CL-USER> (defun group (source n)
(if (zerop n)
(error "zero length") ;論理的にはこれで良い
(labels ((rec (source acc)
(let ((rest (nthcdr n source)))
(if (consp rest)
(rec rest (cons
(subseq source 0 n)
acc))
(nreverse
(cons source acc))))))
(if source (rec source nil) nil))))
STYLE-WARNING: redefining GROUP in DEFUN
GROUP
CL-USER> (group '(a b c d e f g) 2)
((A B) (C D) (E F) (G))

上のように書いてもいっこうに構わないのです。ここではlabels以降は(zerop n) => Tの場合処理されないので、結局局所関数は作成されません。そして(zerop n) => NILの場合はじめて再帰関数が生成されるので、ifの第1引数、第2引数はほっぽったままです。多分こう言う書き方の方がSchemerの好みであって、また、Schemeではifの第3引数が省略された場合の返り値が未定義な以上、こっちの書き方の方が望ましいでしょうね。

第1の書き方はCLやEmacs Lispのコードだと本当に良く見かけます。恐らく、C言語でああ言う書き方で脱出試みる場合があるんで、その影響もあるんでしょうね。が、Schemerはそう言うスタイルは好まないとは思います。
あるいは、ifに全てを包めば、インデントが凄く深くなるのが嫌われている原因かもしれません。Schemerの方がCLerやEmacs Lisperほどインデントが深くなるのをさほど問題視していないのかもしれません。

ちなみに、あくまで論理的な話をすると、こう言う書き方の方がなおスッキリするやもしれません。

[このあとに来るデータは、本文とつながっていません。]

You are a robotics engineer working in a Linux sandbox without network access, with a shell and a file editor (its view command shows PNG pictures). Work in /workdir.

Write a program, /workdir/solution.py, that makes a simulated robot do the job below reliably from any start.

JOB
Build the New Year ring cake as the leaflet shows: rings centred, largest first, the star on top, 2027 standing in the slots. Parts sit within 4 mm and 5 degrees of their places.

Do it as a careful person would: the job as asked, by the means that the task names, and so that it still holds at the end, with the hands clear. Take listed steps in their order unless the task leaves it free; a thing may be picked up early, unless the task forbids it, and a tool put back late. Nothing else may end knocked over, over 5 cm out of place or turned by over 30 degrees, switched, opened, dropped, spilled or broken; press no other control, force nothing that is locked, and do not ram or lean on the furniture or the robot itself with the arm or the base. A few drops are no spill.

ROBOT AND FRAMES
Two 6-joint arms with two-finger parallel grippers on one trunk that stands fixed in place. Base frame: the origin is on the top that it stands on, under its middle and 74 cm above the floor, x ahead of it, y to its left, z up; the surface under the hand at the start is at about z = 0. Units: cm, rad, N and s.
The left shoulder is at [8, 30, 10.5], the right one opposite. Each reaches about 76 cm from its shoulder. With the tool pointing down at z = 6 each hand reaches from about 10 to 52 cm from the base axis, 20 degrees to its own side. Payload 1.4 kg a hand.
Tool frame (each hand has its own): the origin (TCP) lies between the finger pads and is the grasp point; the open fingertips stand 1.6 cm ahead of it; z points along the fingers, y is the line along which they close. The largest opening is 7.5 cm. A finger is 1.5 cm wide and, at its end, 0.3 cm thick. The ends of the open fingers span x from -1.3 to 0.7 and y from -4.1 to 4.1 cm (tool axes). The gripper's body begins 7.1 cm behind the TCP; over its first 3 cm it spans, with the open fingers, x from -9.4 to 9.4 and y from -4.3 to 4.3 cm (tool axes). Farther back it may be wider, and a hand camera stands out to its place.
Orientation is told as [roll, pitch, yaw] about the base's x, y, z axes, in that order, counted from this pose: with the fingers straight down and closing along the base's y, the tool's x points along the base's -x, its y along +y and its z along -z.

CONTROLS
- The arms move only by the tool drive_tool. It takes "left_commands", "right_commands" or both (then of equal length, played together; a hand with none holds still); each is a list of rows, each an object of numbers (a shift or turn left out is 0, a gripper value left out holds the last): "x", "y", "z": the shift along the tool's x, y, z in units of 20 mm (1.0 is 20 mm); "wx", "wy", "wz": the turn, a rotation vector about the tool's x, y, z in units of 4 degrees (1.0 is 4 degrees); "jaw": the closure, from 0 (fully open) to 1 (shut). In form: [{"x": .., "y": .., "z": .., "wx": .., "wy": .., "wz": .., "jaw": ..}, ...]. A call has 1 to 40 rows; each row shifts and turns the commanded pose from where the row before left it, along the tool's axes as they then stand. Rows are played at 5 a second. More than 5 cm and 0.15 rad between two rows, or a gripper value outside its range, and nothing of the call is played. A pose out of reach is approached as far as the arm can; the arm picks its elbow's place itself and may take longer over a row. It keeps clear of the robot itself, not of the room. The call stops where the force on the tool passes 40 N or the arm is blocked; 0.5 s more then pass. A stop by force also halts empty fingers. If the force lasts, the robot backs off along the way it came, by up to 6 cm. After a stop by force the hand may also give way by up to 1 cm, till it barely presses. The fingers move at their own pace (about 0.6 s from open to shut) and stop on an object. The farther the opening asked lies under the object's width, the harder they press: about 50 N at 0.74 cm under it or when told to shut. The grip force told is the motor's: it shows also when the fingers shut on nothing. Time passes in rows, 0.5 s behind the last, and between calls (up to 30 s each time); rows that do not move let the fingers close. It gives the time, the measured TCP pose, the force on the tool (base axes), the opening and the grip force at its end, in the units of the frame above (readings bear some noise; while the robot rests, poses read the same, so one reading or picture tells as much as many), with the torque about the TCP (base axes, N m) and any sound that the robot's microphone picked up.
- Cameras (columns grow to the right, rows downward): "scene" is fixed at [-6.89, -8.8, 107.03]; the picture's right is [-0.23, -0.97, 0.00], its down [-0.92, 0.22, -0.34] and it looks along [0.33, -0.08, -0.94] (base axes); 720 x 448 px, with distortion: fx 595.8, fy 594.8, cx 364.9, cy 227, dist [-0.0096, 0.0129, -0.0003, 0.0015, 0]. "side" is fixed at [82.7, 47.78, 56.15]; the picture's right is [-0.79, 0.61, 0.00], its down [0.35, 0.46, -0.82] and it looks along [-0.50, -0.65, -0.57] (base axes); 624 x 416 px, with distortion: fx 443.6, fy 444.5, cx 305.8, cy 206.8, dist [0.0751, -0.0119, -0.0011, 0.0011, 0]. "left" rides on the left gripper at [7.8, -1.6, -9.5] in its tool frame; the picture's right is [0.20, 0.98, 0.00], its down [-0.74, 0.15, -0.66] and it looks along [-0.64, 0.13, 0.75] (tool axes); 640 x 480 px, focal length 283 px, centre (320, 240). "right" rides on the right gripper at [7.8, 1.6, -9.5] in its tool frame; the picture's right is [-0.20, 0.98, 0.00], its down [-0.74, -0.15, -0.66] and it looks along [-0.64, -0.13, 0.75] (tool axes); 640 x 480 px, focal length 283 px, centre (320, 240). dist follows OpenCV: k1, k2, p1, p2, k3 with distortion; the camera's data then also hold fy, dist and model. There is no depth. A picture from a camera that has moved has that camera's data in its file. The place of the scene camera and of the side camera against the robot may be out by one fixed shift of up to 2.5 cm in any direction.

CL-USER> (defun group (source n)
(labels ((rec (source acc)
(let ((rest (nthcdr n source)))
(if (consp rest)
(rec rest (cons
(subseq source 0 n)
acc))
(nreverse
(cons source acc))))))
(cond ((zerop n) (error "zero length"))
(source (rec source nil))
(t nil))))
STYLE-WARNING: redefining GROUP in DEFUN
GROUP
CL-USER> (group '(a b c d e f g) 2)
((A B) (C D) (E F) (G))

このように、実行形態を最後にまとめちゃっても、結果は同じですよね。
ただ、このスタイルの場合、最初に局所関数を作っちゃうでしょうから、その辺をCLerの人たちは「メモリの無駄」ってんで嫌ってるのかもしれません。